Amazon (AMZN) is presented as a core AI investment to buy under $300 per share, driven by its dominant AWS cloud platform and strong growth. Similarly, Google (GOOGL) is considered a buy under $340, with the market undervaluing its powerful Cloud, YouTube, and Subscriptions segments. For long-term investors who can handle volatility, semiconductor leader ASML (ASML) is a recommended buy under $1,000. A higher-risk, high-reward opportunity is Duolingo (DUOL), which is a buy under $400 for its leadership in applying AI to education. The key is to focus on these industry leaders for long-term compounding, looking past short-term price movements.

Detailed Analysis

Google (GOOGL)

  • The host presents Google as a top-five investment option today, describing it as having "low downside and high upside."
  • Despite being up 27% year-to-date, the stock is still considered undervalued, trading at a 23 forward PE ratio.
  • The host believes the market is too focused on Google Search and overlooks the company's other powerful assets.
    • Google Search: Continues to grow at double-digit rates and is technologically superior with features like AI Overviews.
    • Google Cloud: The second fastest-growing cloud provider, benefiting from integration with AI models like Gemini and DeepMind.
    • Subscriptions: A rapidly growing $44 billion revenue segment, driven by Google One and YouTube Premium.
    • YouTube: The ad-supported portion is growing at 12-13% per year. The host projects YouTube alone could be worth $1 trillion in five years.

Takeaways

  • The host is very bullish on Google, viewing its current price as an attractive entry point for investors with new capital to deploy.
  • The combination of Cloud, YouTube, Subscriptions, and its core Search business creates a diversified and powerful company.
  • Actionable Insight: The host states that Google is about $100 undervalued and considers it a buy under $340 per share.

Amazon (AMZN)

  • Described as a "low hanging fruit" and one of the easiest, most obvious investment choices in the AI theme.
  • The company is still growing revenue at 11% year-over-year, with its most important, high-margin segments growing even faster.
  • AWS (Amazon Web Services) is a key driver, with reports suggesting its growth may accelerate from its current 20%+ rate.
  • Other strengths include its massive retail and logistics network, a growing advertising business, Prime Video, and a huge subscription base of over 300 million Prime members.
  • The host notes that the company is selling at one of the cheapest valuations in its history.

Takeaways

  • The host is bullish on Amazon as a core AI leader for the next five years, citing its strong fundamentals and reasonable valuation.
  • Investors are encouraged not to have "anchoring bias" (i.e., not buying because the price is higher than it was a few months ago), as the company is fundamentally stronger today.
  • Actionable Insight: The host considers Amazon a buy today and believes it will remain a buy under $300 per share.

ASML (ASML)

  • The host identifies ASML as a key leader in the AI revolution, currently trading at a 29 forward PE ratio.
  • A major predictable strength is its "install-based management and service growth," which is expected to grow over 20% in 2025. Since nearly every machine ASML has ever sold is still in operation and requires servicing, this creates a reliable, compounding revenue stream.
  • Risk Factors: The stock is subject to high volatility, especially around earnings reports.

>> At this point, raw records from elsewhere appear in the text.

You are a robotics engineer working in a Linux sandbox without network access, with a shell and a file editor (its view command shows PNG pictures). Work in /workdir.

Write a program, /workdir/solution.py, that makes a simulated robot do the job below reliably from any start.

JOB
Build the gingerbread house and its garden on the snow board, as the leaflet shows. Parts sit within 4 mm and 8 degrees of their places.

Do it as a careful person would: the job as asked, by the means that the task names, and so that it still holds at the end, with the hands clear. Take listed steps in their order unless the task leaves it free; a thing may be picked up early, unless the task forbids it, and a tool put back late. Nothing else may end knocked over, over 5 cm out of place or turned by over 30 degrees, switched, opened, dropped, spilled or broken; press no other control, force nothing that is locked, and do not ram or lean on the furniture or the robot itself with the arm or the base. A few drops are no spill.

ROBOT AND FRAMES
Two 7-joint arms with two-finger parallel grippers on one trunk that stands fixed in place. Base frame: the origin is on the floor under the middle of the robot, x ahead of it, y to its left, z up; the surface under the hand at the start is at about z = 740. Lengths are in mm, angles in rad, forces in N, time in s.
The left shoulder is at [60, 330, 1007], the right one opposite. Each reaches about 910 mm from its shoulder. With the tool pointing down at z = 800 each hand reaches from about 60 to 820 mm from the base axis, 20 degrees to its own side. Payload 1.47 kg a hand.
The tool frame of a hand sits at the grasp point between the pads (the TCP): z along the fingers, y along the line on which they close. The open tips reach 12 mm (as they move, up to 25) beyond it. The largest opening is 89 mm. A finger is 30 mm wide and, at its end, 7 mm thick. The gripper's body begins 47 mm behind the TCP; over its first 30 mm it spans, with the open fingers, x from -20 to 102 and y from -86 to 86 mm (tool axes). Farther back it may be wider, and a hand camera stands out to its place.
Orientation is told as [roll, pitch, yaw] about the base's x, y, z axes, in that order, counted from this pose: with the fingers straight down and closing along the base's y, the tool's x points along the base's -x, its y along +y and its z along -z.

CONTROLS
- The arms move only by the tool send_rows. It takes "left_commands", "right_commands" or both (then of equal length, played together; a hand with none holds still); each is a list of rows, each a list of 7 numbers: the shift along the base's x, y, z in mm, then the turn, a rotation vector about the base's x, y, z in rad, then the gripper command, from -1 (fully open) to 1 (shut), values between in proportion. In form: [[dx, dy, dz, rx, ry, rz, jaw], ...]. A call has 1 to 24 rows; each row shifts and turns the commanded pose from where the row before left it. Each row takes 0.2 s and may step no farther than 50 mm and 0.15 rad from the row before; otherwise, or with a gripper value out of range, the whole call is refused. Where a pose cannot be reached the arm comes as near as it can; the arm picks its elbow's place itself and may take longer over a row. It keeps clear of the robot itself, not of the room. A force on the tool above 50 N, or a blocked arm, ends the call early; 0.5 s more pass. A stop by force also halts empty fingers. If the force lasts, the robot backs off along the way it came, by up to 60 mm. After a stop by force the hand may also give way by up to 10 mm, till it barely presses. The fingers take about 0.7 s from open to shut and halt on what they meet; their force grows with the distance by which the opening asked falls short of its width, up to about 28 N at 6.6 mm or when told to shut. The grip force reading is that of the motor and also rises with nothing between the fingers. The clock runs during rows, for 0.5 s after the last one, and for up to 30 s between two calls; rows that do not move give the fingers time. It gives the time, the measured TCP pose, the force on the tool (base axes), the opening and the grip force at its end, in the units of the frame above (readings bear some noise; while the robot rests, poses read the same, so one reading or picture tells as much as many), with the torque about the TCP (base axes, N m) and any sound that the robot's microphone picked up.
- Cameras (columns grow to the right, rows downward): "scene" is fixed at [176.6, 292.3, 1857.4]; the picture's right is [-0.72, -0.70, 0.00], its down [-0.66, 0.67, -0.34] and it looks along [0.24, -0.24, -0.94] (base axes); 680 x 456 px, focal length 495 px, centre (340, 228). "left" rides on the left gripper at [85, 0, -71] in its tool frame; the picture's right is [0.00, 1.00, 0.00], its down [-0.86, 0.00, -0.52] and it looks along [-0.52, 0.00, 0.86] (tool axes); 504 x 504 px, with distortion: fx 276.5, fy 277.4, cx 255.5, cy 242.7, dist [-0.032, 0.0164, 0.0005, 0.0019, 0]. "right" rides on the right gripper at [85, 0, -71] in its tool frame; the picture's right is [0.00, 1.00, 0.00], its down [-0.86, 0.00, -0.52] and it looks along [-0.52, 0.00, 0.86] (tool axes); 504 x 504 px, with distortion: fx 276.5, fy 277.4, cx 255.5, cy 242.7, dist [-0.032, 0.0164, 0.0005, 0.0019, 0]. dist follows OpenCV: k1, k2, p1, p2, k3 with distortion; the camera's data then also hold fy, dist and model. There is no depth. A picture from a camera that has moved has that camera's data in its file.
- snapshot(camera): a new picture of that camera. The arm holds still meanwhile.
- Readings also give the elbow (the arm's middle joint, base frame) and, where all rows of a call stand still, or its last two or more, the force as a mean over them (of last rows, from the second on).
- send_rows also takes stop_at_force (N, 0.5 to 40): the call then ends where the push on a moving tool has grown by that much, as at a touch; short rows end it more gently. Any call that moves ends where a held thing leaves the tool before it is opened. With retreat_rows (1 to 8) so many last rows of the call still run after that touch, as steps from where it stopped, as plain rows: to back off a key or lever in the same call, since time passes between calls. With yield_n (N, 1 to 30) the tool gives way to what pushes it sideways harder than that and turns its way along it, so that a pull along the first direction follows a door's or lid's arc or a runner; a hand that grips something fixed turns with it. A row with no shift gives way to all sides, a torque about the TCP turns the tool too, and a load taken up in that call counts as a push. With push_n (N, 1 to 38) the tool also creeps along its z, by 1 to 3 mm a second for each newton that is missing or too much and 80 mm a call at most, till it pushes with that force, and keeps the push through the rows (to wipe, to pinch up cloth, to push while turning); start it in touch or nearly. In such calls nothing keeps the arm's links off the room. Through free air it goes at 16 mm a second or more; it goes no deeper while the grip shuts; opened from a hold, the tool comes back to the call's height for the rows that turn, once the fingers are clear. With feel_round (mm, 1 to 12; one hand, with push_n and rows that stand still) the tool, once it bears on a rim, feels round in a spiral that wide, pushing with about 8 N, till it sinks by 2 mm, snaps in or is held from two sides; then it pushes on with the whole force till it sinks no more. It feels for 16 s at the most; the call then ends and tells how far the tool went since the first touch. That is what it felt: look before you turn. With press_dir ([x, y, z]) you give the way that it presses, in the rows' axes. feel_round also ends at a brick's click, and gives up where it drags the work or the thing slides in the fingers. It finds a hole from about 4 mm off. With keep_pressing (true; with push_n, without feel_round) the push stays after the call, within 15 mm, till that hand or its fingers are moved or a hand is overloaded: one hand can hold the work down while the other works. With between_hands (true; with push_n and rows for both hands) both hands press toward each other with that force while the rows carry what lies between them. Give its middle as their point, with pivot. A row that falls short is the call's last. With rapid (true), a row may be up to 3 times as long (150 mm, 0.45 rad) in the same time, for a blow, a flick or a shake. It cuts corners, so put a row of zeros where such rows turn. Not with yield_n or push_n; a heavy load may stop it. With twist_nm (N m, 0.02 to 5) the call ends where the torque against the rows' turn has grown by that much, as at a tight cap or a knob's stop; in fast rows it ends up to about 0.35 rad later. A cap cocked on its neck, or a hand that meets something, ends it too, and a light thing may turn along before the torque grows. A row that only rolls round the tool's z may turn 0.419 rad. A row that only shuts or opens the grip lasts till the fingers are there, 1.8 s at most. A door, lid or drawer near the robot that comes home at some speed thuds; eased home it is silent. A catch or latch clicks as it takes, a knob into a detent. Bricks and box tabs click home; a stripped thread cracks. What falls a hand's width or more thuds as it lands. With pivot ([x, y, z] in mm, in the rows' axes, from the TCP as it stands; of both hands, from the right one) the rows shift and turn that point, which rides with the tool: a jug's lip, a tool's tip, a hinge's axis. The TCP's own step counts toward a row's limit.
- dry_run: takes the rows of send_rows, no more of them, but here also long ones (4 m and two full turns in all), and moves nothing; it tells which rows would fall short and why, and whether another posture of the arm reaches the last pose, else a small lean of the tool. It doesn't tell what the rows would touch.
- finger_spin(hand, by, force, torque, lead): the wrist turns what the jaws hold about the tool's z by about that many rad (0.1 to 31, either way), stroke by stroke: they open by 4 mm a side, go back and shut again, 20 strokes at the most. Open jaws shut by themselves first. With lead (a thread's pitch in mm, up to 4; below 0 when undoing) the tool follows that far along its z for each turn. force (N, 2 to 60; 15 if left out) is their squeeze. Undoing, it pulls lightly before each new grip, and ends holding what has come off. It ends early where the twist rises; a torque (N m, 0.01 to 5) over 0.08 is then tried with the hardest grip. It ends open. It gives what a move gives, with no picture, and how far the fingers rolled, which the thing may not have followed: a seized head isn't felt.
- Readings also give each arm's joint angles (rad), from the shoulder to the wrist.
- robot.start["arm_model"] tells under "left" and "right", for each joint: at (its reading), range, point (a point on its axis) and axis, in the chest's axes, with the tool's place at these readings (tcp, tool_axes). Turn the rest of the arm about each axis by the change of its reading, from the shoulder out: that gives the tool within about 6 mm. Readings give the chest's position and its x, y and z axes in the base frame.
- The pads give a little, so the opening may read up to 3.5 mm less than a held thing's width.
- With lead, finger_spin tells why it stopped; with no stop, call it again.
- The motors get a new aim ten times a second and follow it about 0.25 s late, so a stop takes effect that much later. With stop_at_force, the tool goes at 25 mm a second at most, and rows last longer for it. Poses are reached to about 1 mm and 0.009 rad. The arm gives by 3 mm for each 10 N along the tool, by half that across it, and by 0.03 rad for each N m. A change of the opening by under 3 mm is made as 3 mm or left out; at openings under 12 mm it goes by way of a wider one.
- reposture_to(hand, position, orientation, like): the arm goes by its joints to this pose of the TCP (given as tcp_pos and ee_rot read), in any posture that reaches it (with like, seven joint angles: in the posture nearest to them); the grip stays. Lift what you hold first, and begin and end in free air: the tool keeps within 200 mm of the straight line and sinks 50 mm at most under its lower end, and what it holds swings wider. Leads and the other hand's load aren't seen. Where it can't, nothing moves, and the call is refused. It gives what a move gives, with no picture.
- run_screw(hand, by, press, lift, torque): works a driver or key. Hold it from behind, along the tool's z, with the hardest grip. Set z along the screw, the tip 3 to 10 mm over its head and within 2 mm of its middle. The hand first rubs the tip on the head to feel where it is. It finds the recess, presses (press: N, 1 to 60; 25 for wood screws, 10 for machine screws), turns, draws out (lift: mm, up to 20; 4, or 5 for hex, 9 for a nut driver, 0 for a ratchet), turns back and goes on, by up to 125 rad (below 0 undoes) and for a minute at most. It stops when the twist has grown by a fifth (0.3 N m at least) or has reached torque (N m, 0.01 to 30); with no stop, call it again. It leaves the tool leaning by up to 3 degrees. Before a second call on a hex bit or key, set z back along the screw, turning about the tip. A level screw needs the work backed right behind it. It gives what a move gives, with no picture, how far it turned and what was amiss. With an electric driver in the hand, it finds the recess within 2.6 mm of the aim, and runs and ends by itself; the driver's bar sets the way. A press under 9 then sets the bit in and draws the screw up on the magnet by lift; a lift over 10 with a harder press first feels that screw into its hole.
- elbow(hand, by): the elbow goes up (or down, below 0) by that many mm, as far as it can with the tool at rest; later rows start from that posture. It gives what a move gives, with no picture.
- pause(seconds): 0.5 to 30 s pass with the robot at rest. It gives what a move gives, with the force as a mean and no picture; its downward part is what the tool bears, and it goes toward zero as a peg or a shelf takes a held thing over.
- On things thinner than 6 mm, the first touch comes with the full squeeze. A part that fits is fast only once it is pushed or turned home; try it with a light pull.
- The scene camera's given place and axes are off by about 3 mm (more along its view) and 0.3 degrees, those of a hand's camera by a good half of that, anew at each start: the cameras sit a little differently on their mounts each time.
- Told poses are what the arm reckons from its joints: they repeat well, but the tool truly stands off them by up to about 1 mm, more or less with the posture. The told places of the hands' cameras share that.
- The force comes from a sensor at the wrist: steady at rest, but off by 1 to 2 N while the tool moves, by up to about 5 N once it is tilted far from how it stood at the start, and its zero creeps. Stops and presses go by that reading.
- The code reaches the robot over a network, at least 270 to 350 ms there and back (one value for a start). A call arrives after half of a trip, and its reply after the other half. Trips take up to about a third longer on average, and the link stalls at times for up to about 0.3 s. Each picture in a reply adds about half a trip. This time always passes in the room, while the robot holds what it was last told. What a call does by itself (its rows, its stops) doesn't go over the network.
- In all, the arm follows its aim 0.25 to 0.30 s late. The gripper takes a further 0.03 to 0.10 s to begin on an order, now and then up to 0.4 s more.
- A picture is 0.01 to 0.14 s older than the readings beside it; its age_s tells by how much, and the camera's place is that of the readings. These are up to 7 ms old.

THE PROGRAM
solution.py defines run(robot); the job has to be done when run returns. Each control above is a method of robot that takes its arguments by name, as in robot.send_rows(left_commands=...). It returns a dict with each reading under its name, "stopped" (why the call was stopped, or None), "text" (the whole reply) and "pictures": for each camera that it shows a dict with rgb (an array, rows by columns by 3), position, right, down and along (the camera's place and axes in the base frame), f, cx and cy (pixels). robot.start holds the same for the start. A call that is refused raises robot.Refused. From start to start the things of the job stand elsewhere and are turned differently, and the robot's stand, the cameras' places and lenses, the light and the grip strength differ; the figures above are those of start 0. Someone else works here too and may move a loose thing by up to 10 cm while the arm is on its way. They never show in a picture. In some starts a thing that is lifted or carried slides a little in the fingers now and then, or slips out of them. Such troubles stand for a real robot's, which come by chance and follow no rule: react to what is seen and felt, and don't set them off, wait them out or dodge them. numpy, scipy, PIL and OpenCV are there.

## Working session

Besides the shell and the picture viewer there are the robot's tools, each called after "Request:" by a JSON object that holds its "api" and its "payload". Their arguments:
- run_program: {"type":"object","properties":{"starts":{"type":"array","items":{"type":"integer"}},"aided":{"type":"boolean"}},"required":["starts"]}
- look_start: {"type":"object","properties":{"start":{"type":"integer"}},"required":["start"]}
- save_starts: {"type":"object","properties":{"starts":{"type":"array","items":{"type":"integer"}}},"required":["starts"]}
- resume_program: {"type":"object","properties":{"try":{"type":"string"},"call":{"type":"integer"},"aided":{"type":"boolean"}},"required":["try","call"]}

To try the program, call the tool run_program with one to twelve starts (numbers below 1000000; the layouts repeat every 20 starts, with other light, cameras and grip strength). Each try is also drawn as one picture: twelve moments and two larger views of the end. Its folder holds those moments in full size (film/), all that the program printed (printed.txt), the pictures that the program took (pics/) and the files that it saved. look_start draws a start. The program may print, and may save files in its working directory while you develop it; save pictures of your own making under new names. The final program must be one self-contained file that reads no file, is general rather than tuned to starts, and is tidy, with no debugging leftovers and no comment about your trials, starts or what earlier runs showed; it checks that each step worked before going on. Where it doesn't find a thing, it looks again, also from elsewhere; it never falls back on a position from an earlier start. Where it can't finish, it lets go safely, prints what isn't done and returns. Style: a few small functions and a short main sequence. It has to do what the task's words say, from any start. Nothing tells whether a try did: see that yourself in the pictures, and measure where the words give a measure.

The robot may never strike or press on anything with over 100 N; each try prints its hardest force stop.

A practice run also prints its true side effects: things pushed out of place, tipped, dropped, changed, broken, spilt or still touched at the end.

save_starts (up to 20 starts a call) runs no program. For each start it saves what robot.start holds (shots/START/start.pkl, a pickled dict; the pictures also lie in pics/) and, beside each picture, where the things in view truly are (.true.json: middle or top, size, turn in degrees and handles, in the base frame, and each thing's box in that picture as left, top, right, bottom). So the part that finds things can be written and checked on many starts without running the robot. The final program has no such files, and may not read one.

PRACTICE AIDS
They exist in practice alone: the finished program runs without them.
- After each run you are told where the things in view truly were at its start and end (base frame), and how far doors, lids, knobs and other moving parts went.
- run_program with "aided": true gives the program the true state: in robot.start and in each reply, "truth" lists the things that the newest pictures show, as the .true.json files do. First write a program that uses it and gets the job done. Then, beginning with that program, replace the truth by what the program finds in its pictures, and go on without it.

Key risks to watch for are commentary on geopolitical tensions with China, export restrictions, and other macro uncertainties. The host notes that negative commentary on these topics previously caused a 10% drop in the stock.

Takeaways

  • ASML is presented as a solid long-term investment that is expected to compound at over 15% for the next five years.
  • This stock is not for the faint of heart. Investors must be prepared for significant price swings (10-15% drops) after quarterly reports and should have a long-term mindset.
  • Actionable Insight: The host believes you can safely buy ASML under $1,000 per share and expect positive long-term returns, provided you can handle the volatility.

Netflix (NFLX)

  • The host is extremely bullish on Netflix, arguing it is an AI company not because it creates AI models, but because it is in the best position to leverage AI.
  • AI Use Cases:
    • Enhancing content production and making stories more authentic.
    • AI-powered search and content recommendations.
    • Auto-dubbing content for global audiences.
    • Analyzing show performance (ROI, retention, completion rates) to make better investment decisions.
  • The primary bear case is its high valuation at a 40 PE ratio.
  • The host refutes this by pointing to its phenomenal growth (EPS growth over 50% recently) and predictability. He argues a high PE is justified for a company with such a strong growth rate, global scale, pricing power, and $8.5 billion in free cash flow.
  • The content slate is also seen as a major strength, with the final season of Stranger Things expected to "own the holiday season."

Takeaways

  • The host believes the bear case for Netflix is "incredibly weak" and that the stock will be "substantially higher" in the next five years.
  • Netflix's ability to leverage AI across its entire business, combined with its market dominance and financial strength, makes it a rare and powerful investment.
  • The internal management goal is to grow Netflix to a $1 trillion market cap.

Duolingo (DUOL)

  • This is presented as a "more controversial pick" with higher risk but potentially very high reward.
  • The host addresses common criticisms:
    • "It's just an app": The host counters that many of the world's largest tech companies (Meta, Google) are primarily app-based.
    • "It's just a ChatGPT wrapper": While Duolingo is the #1 customer of OpenAI's API, the host sees this as a strength. It proves Duolingo is the best at leveraging and distributing AI at scale for its purpose. It controls the customer experience and can easily switch AI model providers if needed.
  • Its high 75 PE ratio is justified by its explosive growth, including 73% year-over-year EPS growth and 47% subscription revenue growth.

Takeaways

  • Duolingo is a high-risk, high-reward play on the application layer of AI in education.
  • Its position as OpenAI's top customer demonstrates its leadership in applying AI to its product, which is a key part of the bull thesis.
  • Investors should be aware of the higher risk profile compared to the other stocks mentioned.
  • Actionable Insight: The host believes Duolingo is a buy under $400 per share but advises that investors should size their position appropriately for the higher risk involved.

Other Investment Insights

Broadcom (AVGO)

  • Context: The stock jumped 10% on news of a multi-billion dollar partnership with OpenAI to co-design custom AI accelerator chips.
  • Takeaway: This is a bullish development for Broadcom, placing it directly in the AI infrastructure buildout. It also highlights a broader trend of semiconductor and hardware companies getting a major boost from deals with leading AI labs like OpenAI.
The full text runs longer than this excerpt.